= Emile Rahme =

Lebanese politician

Emile Rahme (إميل رحمة) is a Maronite Lebanese ex-member of parliament representing the Baalbeck-Hermil district between 2009–2018. He is the leader of the Solidarity Party and is part of Sleiman Frangieh's Marada bloc also called Free and Unified Lebanon Bloc. He was elected for the first time in 2009.

==Biography==
Emile Georges Rahme was born on March 1, 1952, in Deir el Ahmar. Rahme attended the Sharkieh School in Zahlé where he was aspired to follow his degree studying Private Law at the Lebanese University. Rahme did not wait long to start with his political and reform career. During his last university year 1975, he was found presiding "Harakat Al Wa'ai" (The Awakening Movement) a student movement, calling for student rights and equality. After about 10 years, Rahme seeks enhanced change and higher quality reform expansion forming "Hizb el-Tadamon" (Solidarity Party) year 1985.

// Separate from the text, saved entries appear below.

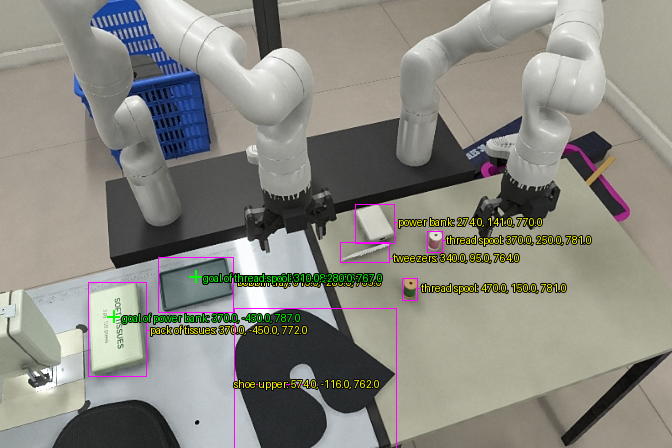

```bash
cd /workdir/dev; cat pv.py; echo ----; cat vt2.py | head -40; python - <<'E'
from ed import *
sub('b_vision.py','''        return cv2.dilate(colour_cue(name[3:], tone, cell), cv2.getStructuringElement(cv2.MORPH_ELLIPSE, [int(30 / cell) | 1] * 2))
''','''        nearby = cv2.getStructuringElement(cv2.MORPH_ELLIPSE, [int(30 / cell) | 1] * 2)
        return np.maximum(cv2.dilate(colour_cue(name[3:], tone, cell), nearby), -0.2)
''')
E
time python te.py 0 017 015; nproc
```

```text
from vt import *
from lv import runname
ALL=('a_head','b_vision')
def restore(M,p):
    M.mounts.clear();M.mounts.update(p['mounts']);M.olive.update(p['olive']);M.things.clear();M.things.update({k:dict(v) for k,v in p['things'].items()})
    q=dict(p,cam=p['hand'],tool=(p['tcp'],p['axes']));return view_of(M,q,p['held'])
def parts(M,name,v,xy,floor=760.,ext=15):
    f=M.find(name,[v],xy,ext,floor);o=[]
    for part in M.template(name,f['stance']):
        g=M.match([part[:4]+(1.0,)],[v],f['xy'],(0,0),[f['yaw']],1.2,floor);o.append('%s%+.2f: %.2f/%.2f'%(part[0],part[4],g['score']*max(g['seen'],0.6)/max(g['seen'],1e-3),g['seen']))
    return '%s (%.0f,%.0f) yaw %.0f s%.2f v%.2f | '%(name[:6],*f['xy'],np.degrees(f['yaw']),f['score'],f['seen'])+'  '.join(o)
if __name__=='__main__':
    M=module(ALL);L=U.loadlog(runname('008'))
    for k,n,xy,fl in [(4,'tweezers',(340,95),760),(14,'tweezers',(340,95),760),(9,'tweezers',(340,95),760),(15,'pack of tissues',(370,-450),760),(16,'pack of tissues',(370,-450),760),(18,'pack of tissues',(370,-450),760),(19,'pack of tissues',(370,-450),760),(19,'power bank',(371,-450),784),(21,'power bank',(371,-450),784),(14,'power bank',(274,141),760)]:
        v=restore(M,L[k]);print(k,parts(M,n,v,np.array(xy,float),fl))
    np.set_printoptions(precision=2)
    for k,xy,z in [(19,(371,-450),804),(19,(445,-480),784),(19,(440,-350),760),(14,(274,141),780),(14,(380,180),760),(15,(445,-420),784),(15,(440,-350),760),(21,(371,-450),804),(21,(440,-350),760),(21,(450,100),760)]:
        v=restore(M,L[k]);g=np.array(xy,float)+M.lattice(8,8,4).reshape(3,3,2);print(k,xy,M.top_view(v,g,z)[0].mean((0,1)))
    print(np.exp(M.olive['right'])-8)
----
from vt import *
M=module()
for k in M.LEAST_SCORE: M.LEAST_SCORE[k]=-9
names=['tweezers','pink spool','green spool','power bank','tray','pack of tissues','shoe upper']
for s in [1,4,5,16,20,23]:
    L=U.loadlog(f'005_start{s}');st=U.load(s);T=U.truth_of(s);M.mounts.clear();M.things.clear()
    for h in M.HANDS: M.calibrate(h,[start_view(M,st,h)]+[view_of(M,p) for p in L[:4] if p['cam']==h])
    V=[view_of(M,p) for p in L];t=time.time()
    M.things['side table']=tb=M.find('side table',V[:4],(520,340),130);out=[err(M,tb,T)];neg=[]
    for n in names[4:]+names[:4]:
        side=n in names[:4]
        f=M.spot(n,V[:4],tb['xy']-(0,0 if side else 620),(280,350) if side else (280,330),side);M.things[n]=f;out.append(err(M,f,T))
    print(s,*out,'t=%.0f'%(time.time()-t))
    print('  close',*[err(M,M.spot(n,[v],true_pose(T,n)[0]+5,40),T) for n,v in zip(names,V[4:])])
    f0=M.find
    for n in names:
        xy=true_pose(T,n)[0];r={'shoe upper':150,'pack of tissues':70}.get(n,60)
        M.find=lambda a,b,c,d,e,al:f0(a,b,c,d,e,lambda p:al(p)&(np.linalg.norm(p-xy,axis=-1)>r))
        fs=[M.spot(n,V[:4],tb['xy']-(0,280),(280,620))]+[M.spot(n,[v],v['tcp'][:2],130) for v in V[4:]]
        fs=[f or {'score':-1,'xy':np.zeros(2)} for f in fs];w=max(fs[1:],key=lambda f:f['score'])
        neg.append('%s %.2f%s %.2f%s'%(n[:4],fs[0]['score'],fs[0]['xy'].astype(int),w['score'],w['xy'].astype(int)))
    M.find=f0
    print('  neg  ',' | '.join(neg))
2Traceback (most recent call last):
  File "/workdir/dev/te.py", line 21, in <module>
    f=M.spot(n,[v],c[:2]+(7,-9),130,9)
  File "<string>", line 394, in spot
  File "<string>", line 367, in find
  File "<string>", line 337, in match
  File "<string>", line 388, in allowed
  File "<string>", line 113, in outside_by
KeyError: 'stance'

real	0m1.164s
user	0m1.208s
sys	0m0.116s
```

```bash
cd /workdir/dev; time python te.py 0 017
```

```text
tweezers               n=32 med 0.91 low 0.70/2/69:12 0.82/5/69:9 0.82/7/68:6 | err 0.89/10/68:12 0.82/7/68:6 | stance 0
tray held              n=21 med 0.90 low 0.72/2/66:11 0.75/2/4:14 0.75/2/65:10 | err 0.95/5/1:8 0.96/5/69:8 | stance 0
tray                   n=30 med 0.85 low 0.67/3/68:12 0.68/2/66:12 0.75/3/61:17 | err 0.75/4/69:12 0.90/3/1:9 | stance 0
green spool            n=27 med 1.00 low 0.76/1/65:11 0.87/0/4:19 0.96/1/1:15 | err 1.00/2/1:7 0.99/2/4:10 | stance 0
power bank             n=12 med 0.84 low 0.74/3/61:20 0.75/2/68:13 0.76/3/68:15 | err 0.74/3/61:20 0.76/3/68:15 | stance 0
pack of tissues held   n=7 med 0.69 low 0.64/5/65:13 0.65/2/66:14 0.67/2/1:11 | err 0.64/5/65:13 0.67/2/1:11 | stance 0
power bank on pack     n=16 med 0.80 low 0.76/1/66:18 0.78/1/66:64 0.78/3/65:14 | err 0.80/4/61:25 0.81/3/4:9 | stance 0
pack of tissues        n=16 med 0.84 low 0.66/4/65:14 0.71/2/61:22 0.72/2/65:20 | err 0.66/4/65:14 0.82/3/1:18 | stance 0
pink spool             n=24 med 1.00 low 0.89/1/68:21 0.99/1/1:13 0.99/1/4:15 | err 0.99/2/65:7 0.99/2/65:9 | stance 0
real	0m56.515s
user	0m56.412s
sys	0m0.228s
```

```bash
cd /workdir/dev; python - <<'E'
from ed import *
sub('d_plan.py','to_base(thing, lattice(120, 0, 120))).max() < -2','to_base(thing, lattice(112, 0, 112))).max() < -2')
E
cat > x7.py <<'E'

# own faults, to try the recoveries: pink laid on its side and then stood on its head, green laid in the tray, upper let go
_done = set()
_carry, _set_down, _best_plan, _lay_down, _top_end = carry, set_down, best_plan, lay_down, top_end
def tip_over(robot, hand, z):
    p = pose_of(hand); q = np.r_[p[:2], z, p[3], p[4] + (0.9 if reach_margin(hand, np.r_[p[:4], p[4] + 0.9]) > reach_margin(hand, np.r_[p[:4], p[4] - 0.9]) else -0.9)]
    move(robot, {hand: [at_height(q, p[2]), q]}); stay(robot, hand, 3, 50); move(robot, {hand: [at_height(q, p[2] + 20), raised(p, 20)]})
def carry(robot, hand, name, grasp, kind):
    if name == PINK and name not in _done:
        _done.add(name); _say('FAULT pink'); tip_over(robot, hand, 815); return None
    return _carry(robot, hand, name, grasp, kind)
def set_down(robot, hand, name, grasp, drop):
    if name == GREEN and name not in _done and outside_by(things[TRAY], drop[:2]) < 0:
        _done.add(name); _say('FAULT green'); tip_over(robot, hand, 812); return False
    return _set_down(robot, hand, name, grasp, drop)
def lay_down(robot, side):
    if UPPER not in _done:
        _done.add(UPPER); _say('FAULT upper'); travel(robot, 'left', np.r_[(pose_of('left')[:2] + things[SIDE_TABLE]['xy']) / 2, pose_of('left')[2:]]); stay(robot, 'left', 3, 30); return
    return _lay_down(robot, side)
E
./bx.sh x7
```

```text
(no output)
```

In the year 1986, the role of Rahme becomes vivid in the Lebanese Forces when he headed the Justice Department. His service continues where he defended the leader of the Lebanese Forces, Samir Geagea, and Fouad Malik year 1994 when they were prosecuted.

Moreover, throughout those years, Rahme's dedication for his society was not put aside. Year 1982, Rahme attended the Christian Democrat International in the Belgian and Italian Parliaments. In 1986, up until now, Rahme acts as an active member in the Maronite Union. Furthermore, he attended International Maronite Congresses in New York year 1980, in Canada year 1985, in Los Angeles years 1994 and 2002. In addition to all that, Rahme is an active member and spokesperson of the Follow-up Committee for the "National Christian Union" (اللقاء الوطني المسيحي) since 2008. Finally, in 2003, Rahme was elected by the Lebanese Parties as the coordinator for the Palestinian "Right of Return" and "Objection Against Resettlement".

After an unsuccessful attempt year 2000 to enter the Lebanese Parliament, he was elected member of the parliament for the Maronite seat of Baalbek-El Hermel district with 109,060 votes on June 7, 2009. His score was the highest amongst all elected members of the parliament in Lebanon.

In 2018, he lost his seat to the Lebanese Forces candidate Antoine Habchi.